The MycoBCP technology was developed over two years, with study lead authors Diana Quach and Joseph Sugie training AI tools on more than 46,000 TB cell images. Both researchers, now at Linnaeus Bioscience, earned their Ph.D.s from the Shu Chien-Gene Lay Department of Bioengineering and completed postdoctoral work in Pogliano’s lab.
“TB cells tend to clump together, making it difficult to define cell boundaries,” said Sugie, who serves as chief technology officer at Linnaeus Bioscience. “Instead of trying to manually identify these boundaries, we allowed AI to recognize patterns within the images.”
Linnaeus collaborated with TB expert Tanya Parish of the Seattle Children’s Research Institute to adapt BCP for mycobacteria. This cutting-edge system has significantly accelerated the process of identifying potential drug candidates, streamlining the ability to determine how new compounds affect TB bacteria.
“A crucial step in drug development is understanding how a compound works, which has traditionally been challenging and time-consuming,” said Parish, a co-author of the study. “This technology enables us to prioritize molecules based on their mode of action, allowing us to focus on the most promising candidates. We were excited to work with Linnaeus on advancing this approach for M. tuberculosis.”

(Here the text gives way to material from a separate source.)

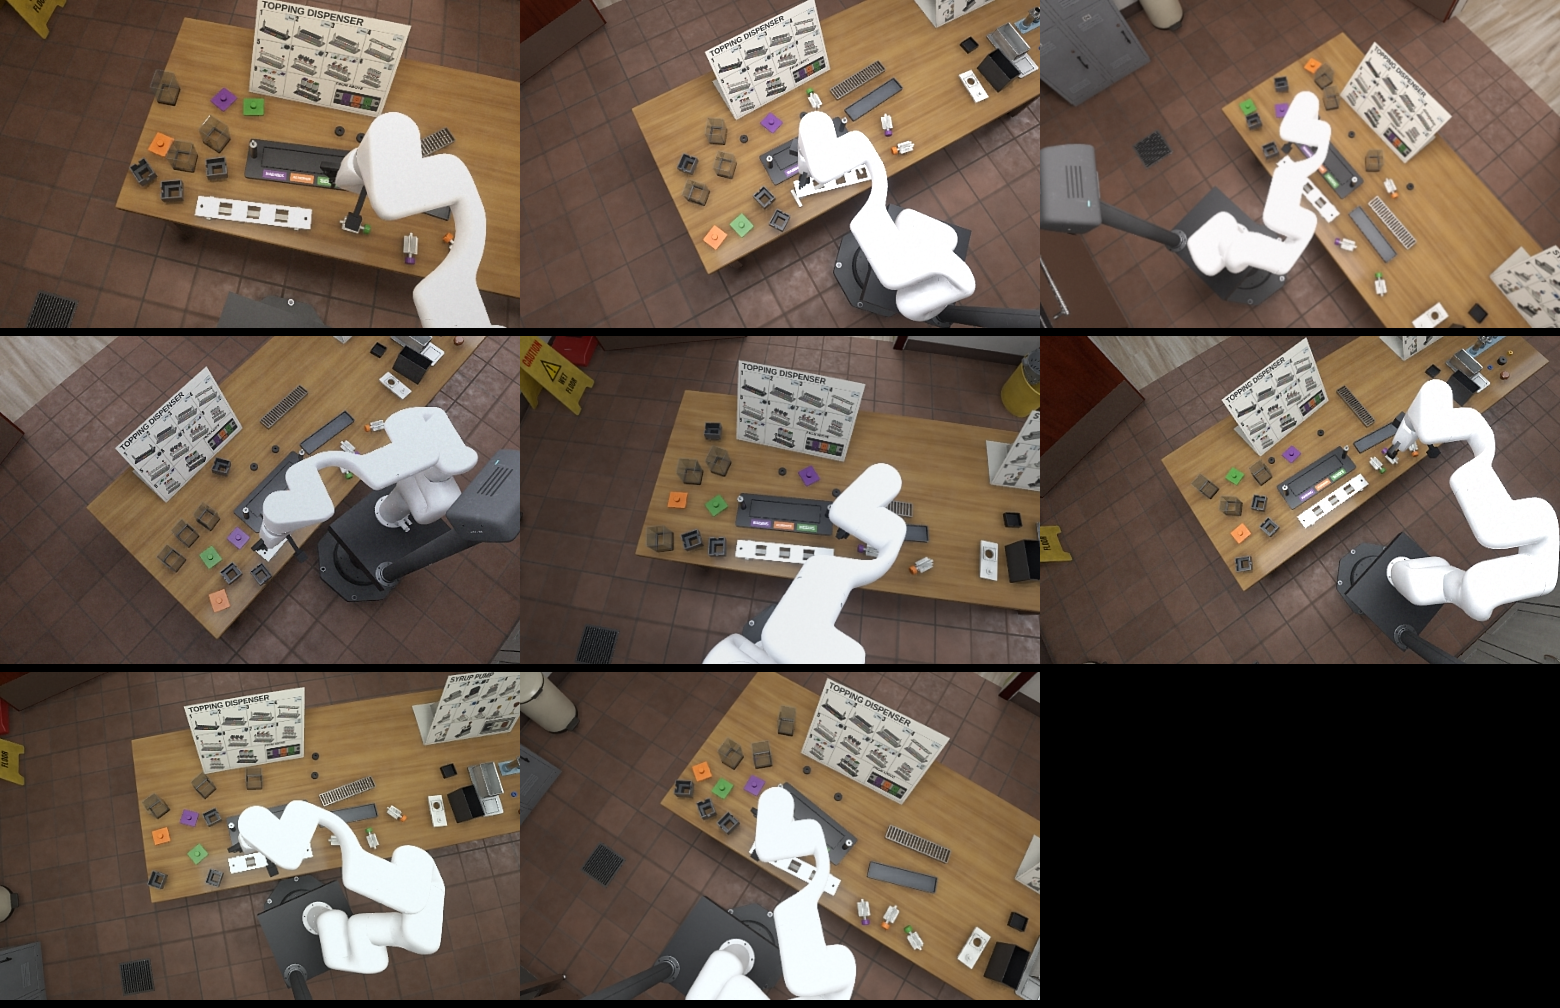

The research team, which includes Marc Sharp, Sara Ahmed, Lauren Ames, Amala Bhagwat, and Aditi Deshpande, believes this AI-driven approach will help overcome the hurdles of TB drug resistance, paving the way for more effective treatments in the future.
Reference: Sugie, Joseph et al. “Deep learning–driven bacterial cytological profiling to determine antimicrobial mechanisms in Mycobacterium tuberculosis.” Proceedings of the National Academy of Sciences (2025). DOI: 10.1073/pnas.2419813122.
Disclaimer: This article is based on a recent study and is intended for informational purposes only. It does not constitute medical advice or endorsement of specific treatments.